Angielski rolnik, sir Julian Rose, postanowił pomóc finansowo Antoninie S., której zakopiański sąd zamienił karę grzywny na 6 tygodni więzienia za nielegalny handel oscypkami na Krupówkach. Anglik zapłacił część grzywny, by góralka nie trafiła za kratki.
Precedensową decyzję sąd wydał w lipcu br. 56-letniej góralce uzbierało się 3 tys. zł mandatów za nielegalny handel. Gdy nie zapłaciła, sąd zamienił jej grzywnę na karę ograniczenia wolności i prace społeczne, a gdy i wtedy nie zgodziła się ich wykonywać, orzeczono najsurowszą karę – 6 tygodni więzienia.
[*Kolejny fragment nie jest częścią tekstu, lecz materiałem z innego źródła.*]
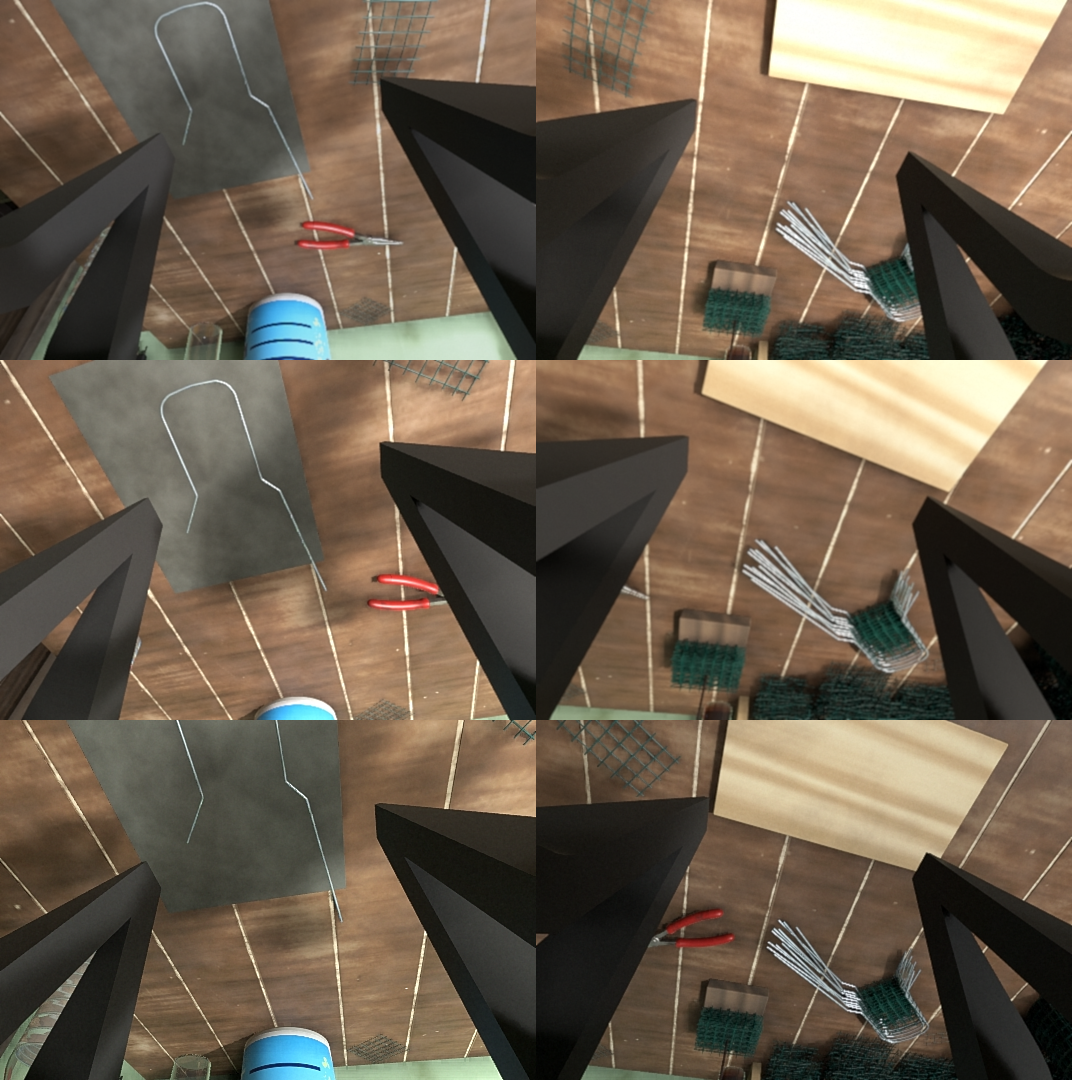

Wystraszona góralka, gdy dostała pierwsze wezwanie z więzienia do odbycia kary, zapłaciła 1200 zł zaległej grzywny i na pewien czas uniknęła aresztu. Teraz obywatel Anglii postanowił pomóc kobiecie, zjawił się w Zakopanem i zapłacił część grzywny. Jak mówi, zrobił tak, bo chce polskim władzom uświadomić, że trzeba wspierać lokalnych rolników, produkujących zdrową żywność.
– Teraz jeszcze wystąpię z listem otwartym do burmistrza Zakopanego, by chronić górali produkujących oscypki i umożliwić im ich sprzedaż na Krupówkach – zapowiada. Władze miasta odpierają zarzuty, że zapewne i w Wielkiej Brytanii trzeba przestrzegać prawa i nie mamowy o szykanowaniu handlujących.
– Pani Antonina i ja zgodziliśmy się, że najważniejsze teraz jest to, aby mogła wrócić na Krupówki. Tylko tak będzie mogła sprzedawać to, co wytwarza – mówi Rose, założyciel Międzynarodowej Koalicji dla Ochrony Polskiej Wsi, która stara się wspierać małe gospodarstwa rolne. Góralki z Krupówek są pozytywnie zaskoczone gestem obcokrajowca.
– Ten człowiek ma po prostu złote serce – przyznaje Maria Gruszkowa z Zakopanego. Jednak są i tacy, którzy podkreślają, że to wstyd, że aż Anglik musiał interweniować w sprawie Antoniny S.
Sir Rose zauważa, że w Niemczech lub we Francji dla rolników tworzy się targowiska, na których sprzedają swoje wyroby. I dodaje, że ekologiczne produkty, charakterystyczne dla regionu, to świetna jego promocja. – Warto o nie dbać, bo to oznacza zyski z turystyki – przypomina.